One number in particular got the legislator's attention: Florida
stands to lose $1 billion a year in sales-tax revenues by 2002
because of transactions over the Internet that, under existing rules,
are exempt from taxation.
"It's an issue that we need to come to grips with," says Horne, a
Republican from Jacksonville. "Our state revenues are solely
dependent on transaction tax. If that base erodes, it would cause
more problems in the state of Florida than in other states."
Horne's solution: "You need to have a system for (Internet)
transactional-tax collection and remittance. And ultimately it takes
the federal government to police the system."
Such proposals have sparked a national debate about taxation and how
to deal with the Internet's increasing role in retail sales, with
Florida among the states that stand to be most affected. In part
because of Florida's lack of a state income tax, the bulk of the
state's budget -- 72 percent of its roughly $18 billion general
revenue fund -- comes from the 6 percent tax consumers pay on most
items they buy for personal use.
[...]
Midway through the fiscal year that ends June 30, the state is on
track to collect its projected $14.8 billion in annual sales taxes.

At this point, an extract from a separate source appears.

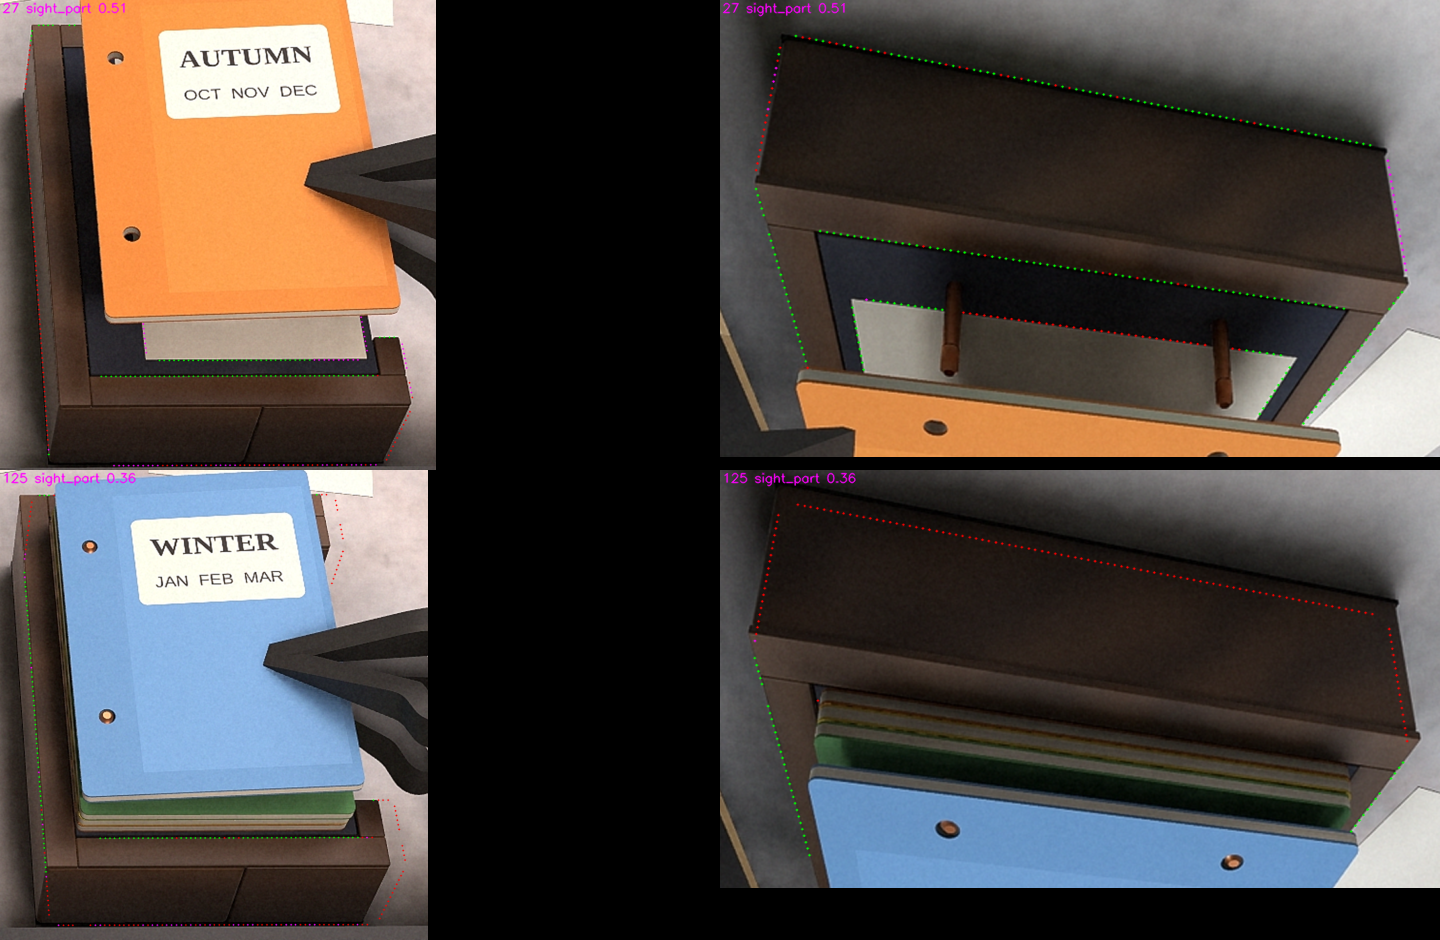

(Last year, it collected $14.5 billion.) Further, opponents of a
centralized sales-tax system point out that telecommunications, the
backbone of the Internet, already is heavily taxed. And they fear
that creating a centralized sales-tax system to derive revenue from
Internet transactions would thwart its power as an economic engine.
"America does not have a competitive advantage with other countries
when it comes to things such as stitching Beanie Babies," Nehring
says. "But America does have a competitive advantage when it comes to
information technology. Why would we want to handicap that?"
But, says Rustin, of the Florida Retail Federation, "I don't think
over time Congress will be able to withstand the pressure from the
states to tax Internet sales."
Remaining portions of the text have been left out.